All we knew was that our good ships gently grounded. As they touched we struck
sail and climbed out: and there, just beyond the water's edge, sunken in a depth
of sleep, we waited the goddess of Dawn. When She came, rosy-fingered, we began
in amazement to compass the island, exploring it: and the nymph-daughters of
Zeus himself flushed for us the wild goats of the hills, to give my men whereon
to dine. We ran to seek our carved bows and long-tanged throwing spears from the
ships and began shooting, after forming ourselves into three bands. Very quickly
did the God provide us game to our hearts' content: so great was the bag that
nine goats could be shared out to each of the twelve ships that made up my
command. For my own ship, as a special allowance, ten were allotted. Afterwards
throughout the live-long day and until the sun went down we sat about feasting;
for the meat was unlimited and the drink good, the red wine being not yet
altogether exhausted within our ships, since we had carried off a great store in
jars from the hallowed little capital of the Cicones when we sacked it. While we
ate we stared across at the land of the Cyclopes, so near that we could see its
smoke going up and hear the sounds of its men and the bleating of their sheep
and goats; until at last the sun sank and dusk drew down, causing us to stretch
out in slumber where we were, on the margin of the sea.
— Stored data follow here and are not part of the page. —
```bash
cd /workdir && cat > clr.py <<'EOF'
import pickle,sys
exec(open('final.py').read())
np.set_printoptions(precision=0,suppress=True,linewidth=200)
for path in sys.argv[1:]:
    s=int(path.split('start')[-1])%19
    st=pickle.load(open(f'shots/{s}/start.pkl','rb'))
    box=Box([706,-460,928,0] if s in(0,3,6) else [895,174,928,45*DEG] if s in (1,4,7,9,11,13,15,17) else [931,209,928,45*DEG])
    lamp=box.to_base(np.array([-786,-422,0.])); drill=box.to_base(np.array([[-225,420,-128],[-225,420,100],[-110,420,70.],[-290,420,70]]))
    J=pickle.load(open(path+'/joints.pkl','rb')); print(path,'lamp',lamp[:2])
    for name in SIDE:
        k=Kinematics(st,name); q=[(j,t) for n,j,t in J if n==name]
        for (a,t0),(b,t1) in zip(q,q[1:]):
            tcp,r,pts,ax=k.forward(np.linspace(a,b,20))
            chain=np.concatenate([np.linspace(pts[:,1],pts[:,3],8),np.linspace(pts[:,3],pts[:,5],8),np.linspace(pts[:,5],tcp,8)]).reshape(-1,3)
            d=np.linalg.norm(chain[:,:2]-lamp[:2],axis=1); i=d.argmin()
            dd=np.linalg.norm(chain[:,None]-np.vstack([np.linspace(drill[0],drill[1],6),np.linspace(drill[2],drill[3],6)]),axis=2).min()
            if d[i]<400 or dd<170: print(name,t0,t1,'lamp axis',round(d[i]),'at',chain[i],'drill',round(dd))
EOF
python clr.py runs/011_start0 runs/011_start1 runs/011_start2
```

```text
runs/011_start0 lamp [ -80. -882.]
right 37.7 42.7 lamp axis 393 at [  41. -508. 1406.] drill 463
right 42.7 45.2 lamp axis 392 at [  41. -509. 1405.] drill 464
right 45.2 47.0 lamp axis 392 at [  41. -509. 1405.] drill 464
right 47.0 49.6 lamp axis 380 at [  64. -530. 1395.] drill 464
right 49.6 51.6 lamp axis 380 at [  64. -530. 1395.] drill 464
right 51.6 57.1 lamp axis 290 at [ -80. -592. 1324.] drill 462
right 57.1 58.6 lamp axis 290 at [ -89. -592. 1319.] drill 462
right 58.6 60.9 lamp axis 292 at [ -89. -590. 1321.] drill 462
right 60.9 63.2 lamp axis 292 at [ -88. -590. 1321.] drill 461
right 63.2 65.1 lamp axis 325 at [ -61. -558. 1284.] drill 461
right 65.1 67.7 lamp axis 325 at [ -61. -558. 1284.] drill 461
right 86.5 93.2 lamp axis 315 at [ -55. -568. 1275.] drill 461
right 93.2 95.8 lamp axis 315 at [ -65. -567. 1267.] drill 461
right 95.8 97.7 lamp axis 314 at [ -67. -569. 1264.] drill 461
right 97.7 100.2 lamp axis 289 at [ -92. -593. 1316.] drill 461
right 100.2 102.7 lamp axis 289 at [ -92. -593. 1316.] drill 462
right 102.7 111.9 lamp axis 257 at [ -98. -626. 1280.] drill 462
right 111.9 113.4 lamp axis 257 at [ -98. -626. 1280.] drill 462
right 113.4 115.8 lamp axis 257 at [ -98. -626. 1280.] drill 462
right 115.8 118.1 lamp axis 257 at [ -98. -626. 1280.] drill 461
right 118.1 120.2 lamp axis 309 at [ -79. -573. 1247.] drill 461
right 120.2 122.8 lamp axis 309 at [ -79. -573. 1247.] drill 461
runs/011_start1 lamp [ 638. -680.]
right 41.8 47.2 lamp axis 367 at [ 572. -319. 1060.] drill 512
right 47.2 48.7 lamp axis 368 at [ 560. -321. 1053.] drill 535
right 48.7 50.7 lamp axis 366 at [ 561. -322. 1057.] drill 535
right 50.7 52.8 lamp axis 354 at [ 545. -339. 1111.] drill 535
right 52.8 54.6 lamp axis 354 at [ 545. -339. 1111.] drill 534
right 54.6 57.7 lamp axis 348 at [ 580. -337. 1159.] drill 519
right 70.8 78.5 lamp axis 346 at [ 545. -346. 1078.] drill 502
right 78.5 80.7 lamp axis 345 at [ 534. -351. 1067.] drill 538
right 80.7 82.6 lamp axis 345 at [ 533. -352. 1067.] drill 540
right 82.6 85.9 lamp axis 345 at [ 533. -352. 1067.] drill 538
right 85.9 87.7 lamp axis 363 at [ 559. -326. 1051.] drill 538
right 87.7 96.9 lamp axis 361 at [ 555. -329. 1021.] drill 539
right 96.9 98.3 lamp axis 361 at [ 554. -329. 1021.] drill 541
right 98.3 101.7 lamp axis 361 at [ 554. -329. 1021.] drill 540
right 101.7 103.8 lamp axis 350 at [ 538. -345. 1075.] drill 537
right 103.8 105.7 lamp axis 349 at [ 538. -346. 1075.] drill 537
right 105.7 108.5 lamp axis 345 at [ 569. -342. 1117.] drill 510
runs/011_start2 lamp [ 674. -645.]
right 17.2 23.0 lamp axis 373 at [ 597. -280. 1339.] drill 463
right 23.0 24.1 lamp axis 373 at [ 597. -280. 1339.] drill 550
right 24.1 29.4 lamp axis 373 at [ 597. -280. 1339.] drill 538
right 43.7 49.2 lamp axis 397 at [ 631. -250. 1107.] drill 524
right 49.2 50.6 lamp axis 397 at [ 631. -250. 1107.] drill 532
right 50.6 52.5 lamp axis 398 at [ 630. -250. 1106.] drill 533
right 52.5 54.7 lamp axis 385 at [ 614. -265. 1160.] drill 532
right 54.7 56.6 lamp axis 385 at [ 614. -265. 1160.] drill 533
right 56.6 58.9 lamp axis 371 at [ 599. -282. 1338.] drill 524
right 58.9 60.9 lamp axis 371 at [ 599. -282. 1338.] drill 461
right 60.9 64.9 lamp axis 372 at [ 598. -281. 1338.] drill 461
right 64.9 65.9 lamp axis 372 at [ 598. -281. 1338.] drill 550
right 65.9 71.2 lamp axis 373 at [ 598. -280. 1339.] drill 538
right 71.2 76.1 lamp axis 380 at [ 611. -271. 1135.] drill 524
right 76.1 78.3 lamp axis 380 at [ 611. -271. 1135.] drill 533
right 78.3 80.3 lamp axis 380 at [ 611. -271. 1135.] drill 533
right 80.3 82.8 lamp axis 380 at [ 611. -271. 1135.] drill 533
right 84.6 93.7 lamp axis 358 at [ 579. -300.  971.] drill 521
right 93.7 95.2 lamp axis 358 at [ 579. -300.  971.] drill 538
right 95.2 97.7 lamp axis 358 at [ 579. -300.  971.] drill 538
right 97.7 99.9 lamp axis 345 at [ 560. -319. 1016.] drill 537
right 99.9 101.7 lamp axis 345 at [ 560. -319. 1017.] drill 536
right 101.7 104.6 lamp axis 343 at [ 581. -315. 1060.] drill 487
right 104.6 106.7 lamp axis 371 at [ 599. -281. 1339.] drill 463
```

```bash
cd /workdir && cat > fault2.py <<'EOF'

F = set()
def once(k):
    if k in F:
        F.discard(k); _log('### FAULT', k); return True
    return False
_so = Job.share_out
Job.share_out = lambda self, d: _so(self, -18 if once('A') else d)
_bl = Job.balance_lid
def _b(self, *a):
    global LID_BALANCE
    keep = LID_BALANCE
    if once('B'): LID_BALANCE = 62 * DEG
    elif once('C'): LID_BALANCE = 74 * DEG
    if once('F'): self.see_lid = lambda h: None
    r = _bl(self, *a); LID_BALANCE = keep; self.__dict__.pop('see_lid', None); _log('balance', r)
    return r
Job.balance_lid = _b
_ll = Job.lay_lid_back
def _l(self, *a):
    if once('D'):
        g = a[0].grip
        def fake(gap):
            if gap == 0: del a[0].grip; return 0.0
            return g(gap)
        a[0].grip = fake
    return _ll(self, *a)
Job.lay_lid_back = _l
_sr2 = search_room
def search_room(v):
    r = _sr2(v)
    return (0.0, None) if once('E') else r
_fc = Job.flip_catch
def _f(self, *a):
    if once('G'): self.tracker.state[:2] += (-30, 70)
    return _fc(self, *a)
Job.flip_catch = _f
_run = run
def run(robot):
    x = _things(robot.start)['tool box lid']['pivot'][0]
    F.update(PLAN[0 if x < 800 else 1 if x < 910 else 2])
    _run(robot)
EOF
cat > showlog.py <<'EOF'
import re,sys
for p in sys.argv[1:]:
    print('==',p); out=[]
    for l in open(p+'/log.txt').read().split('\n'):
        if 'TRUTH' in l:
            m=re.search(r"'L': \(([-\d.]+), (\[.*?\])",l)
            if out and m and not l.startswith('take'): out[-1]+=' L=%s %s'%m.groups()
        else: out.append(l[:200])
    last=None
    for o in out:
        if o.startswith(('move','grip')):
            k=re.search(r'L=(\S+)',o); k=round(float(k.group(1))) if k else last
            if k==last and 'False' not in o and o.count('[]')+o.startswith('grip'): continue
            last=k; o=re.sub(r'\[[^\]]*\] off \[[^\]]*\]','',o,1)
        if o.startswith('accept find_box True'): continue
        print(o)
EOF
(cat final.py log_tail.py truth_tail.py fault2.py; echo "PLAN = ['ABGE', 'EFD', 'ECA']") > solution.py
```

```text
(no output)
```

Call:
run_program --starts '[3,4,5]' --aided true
"At dawn I met my men in council and delivered myself as follows: 'You,
my trusty ones, will remain here while I with my ship and crew run over to try
those men and find out if they are brutal savages or kindly to guests, reverent
and just.' After giving these orders I went up into my ship and told her crew to
get aboard when they had let go the hawsers. They obeyed at once and manned the
rowing benches smartly. The sea turned pale beneath the flailing of their oars.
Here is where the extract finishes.